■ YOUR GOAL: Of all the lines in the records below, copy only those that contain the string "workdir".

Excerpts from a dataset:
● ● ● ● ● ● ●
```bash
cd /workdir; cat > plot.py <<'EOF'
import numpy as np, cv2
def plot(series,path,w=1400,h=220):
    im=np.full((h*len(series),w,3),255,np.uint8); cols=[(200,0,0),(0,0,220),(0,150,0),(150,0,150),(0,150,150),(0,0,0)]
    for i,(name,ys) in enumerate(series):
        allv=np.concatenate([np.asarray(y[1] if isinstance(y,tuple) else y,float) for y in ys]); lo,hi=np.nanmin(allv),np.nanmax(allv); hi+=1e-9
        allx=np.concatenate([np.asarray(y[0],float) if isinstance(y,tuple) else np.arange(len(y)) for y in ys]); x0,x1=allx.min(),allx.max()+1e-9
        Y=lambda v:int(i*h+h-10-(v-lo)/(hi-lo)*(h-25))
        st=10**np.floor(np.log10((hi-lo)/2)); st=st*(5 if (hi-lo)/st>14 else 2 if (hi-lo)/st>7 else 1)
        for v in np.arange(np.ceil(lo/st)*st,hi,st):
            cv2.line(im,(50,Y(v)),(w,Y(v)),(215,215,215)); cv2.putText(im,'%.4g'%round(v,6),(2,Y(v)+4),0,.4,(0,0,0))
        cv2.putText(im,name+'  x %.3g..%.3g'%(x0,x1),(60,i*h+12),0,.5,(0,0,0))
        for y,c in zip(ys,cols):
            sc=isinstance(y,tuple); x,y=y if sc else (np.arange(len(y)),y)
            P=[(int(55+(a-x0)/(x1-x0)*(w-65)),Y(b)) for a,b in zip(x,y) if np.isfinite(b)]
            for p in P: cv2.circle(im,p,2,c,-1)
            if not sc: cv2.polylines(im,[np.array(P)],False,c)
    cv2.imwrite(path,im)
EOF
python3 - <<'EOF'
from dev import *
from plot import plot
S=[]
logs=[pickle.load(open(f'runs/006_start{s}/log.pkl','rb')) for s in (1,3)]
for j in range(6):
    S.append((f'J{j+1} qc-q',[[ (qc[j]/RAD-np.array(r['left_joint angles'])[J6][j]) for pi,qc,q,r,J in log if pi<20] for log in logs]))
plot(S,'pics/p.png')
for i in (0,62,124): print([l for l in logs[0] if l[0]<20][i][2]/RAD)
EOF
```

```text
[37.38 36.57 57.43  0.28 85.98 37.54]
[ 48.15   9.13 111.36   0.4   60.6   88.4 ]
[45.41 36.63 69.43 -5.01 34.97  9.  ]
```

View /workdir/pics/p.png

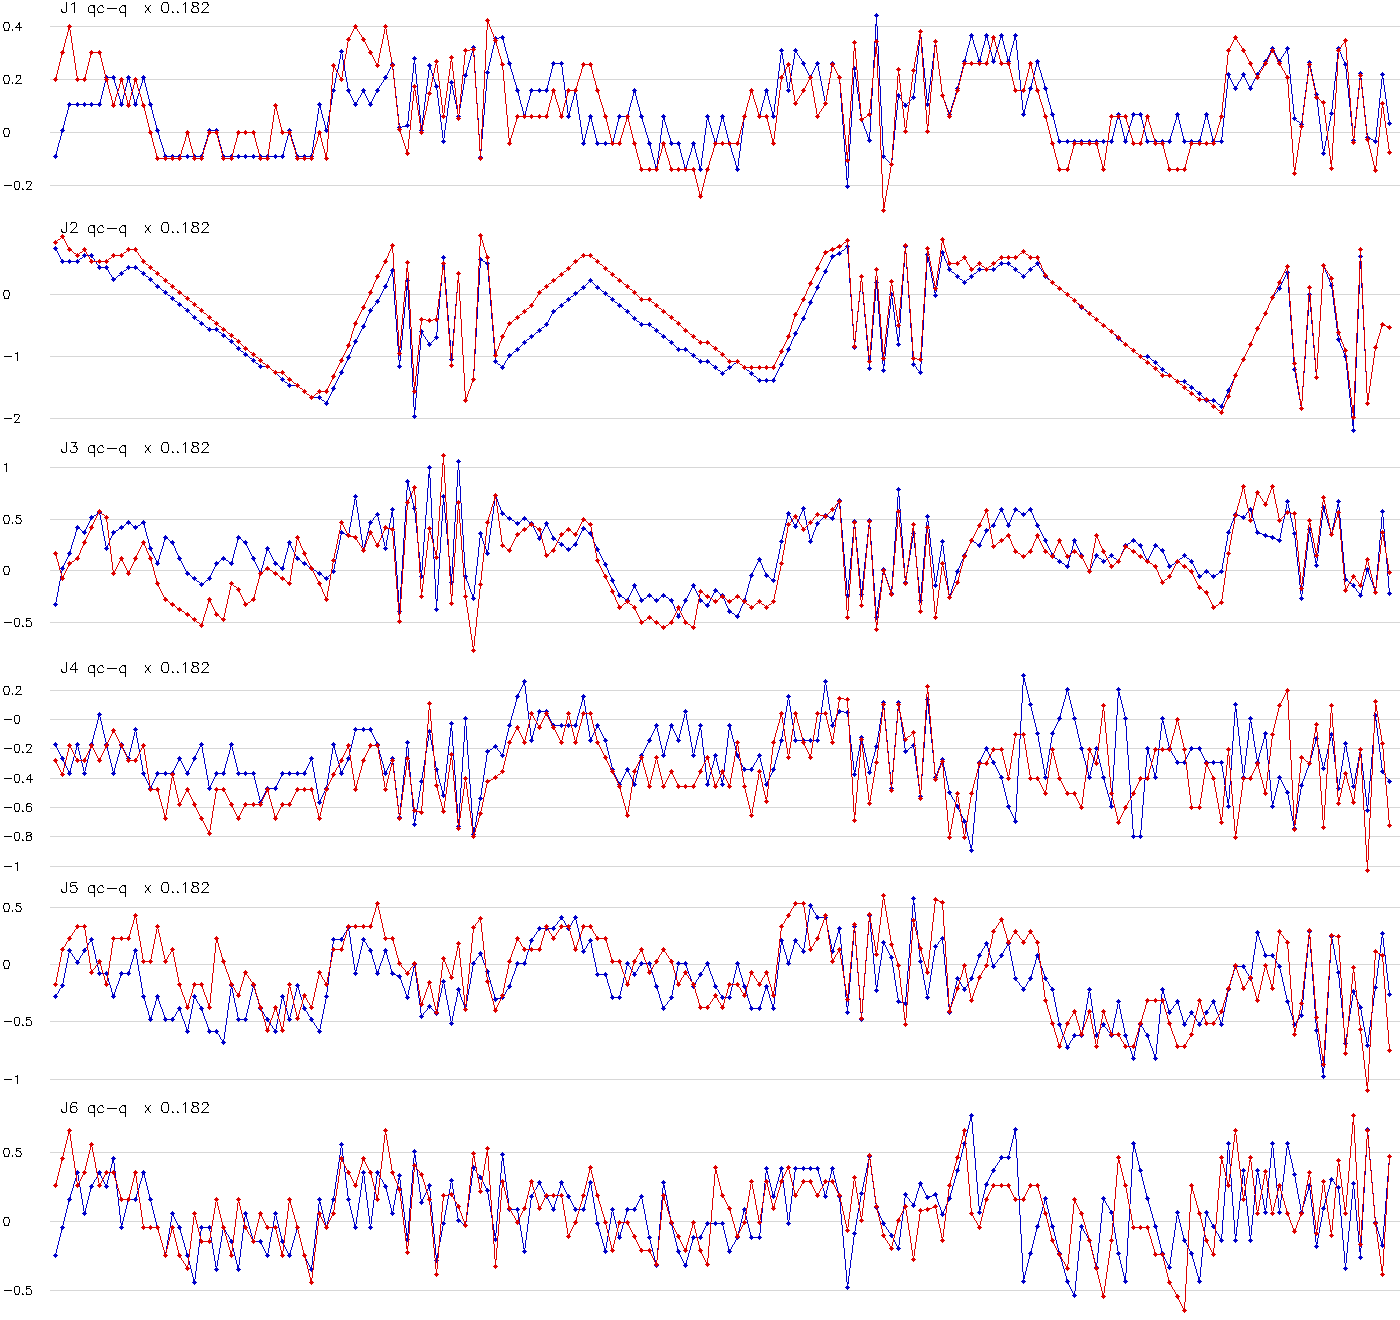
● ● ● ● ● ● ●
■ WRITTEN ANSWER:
cd /workdir; cat > plot.py <<'EOF'
View /workdir/pics/p.png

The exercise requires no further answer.